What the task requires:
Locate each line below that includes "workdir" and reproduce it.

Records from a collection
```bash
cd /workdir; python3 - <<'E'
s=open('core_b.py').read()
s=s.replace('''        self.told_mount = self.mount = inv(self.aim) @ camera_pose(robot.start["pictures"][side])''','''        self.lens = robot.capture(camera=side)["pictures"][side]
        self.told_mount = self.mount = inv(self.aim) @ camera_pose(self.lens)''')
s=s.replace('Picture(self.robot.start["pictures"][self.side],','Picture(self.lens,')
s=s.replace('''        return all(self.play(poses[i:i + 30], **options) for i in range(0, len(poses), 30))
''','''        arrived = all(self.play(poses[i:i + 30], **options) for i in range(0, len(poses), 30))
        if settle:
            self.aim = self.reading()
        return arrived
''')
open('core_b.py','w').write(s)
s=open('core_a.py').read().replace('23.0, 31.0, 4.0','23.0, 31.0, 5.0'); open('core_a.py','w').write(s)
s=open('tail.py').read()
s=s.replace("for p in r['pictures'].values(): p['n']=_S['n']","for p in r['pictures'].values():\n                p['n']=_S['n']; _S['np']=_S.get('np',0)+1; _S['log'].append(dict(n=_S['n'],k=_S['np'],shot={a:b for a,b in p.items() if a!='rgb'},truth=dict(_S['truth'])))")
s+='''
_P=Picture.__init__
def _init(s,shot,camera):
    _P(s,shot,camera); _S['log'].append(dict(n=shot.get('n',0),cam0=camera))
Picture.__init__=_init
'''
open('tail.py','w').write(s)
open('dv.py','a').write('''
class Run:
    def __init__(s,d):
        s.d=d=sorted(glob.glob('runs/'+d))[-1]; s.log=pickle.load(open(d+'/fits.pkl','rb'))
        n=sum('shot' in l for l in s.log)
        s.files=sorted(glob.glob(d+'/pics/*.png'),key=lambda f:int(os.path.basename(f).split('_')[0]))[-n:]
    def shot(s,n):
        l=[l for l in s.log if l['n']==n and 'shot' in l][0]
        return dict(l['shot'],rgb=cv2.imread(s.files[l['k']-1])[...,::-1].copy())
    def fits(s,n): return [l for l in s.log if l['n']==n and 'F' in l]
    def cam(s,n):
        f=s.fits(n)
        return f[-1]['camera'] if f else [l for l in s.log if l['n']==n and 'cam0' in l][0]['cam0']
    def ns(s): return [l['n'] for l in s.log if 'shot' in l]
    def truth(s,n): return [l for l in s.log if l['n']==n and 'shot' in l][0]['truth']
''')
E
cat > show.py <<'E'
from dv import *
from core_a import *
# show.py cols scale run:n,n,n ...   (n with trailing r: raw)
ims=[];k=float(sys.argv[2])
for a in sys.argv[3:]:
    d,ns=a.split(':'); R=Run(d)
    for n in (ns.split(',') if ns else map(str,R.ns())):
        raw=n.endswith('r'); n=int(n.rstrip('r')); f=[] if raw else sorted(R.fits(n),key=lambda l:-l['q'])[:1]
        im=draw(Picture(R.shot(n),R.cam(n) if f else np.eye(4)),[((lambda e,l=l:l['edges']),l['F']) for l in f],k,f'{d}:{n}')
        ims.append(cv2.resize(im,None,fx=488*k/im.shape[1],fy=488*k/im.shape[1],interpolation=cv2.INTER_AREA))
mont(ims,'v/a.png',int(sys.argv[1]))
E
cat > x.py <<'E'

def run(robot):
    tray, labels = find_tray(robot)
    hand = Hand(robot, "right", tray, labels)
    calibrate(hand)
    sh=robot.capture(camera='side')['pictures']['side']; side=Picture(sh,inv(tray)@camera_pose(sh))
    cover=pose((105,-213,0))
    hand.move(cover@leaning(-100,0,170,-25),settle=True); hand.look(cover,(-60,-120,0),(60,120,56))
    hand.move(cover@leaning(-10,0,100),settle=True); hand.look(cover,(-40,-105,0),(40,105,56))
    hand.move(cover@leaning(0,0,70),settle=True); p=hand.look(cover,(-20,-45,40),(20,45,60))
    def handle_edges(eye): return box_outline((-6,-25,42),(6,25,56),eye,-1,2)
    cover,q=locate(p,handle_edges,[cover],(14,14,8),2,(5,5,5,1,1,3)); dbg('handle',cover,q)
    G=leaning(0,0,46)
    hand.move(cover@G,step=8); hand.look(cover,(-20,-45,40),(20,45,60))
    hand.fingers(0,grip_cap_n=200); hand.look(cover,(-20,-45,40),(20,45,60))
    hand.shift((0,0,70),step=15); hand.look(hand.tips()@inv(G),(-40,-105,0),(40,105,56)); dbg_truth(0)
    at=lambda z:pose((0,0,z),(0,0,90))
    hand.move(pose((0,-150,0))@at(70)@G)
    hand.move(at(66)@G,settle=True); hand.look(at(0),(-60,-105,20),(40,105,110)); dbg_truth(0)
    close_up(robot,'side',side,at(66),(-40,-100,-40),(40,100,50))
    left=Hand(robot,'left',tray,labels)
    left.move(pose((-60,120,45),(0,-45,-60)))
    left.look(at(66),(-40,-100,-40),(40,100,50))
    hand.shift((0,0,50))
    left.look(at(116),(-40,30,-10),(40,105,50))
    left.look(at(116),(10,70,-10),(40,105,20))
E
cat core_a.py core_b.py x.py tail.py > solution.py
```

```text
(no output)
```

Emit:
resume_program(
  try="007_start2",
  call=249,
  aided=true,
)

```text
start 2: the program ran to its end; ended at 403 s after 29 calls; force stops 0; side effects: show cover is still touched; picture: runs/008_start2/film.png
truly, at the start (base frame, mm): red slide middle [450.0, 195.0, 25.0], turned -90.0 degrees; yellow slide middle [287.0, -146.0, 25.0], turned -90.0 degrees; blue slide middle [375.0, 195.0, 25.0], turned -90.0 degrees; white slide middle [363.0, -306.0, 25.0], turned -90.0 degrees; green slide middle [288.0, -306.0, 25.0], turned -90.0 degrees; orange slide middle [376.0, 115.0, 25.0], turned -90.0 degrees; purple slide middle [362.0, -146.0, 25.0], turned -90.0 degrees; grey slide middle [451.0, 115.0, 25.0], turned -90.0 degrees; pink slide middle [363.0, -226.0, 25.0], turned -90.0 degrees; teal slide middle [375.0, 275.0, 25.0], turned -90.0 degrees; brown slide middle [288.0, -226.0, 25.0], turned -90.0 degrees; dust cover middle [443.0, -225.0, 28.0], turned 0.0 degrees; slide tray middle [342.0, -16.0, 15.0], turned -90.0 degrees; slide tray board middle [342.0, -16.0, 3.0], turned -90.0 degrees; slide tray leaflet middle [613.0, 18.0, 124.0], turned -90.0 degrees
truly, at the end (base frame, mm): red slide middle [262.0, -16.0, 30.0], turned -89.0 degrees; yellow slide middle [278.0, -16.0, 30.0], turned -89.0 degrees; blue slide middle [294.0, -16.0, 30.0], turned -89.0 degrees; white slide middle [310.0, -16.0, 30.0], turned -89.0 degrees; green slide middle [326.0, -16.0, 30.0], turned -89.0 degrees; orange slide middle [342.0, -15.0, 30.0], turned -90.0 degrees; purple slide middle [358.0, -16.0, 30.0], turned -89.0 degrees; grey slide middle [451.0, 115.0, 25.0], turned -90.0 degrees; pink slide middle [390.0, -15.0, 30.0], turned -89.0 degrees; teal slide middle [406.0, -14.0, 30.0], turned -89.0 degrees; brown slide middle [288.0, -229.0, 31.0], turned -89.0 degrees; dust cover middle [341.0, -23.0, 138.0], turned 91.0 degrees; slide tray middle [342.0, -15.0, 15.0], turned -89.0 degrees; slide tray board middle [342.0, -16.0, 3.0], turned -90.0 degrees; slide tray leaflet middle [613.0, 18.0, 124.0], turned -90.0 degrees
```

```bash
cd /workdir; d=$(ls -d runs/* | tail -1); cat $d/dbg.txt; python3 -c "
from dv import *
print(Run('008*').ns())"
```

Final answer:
cd /workdir; python3 - <<'E'
cd /workdir; d=$(ls -d runs/* | tail -1); cat $d/dbg.txt; python3 -c "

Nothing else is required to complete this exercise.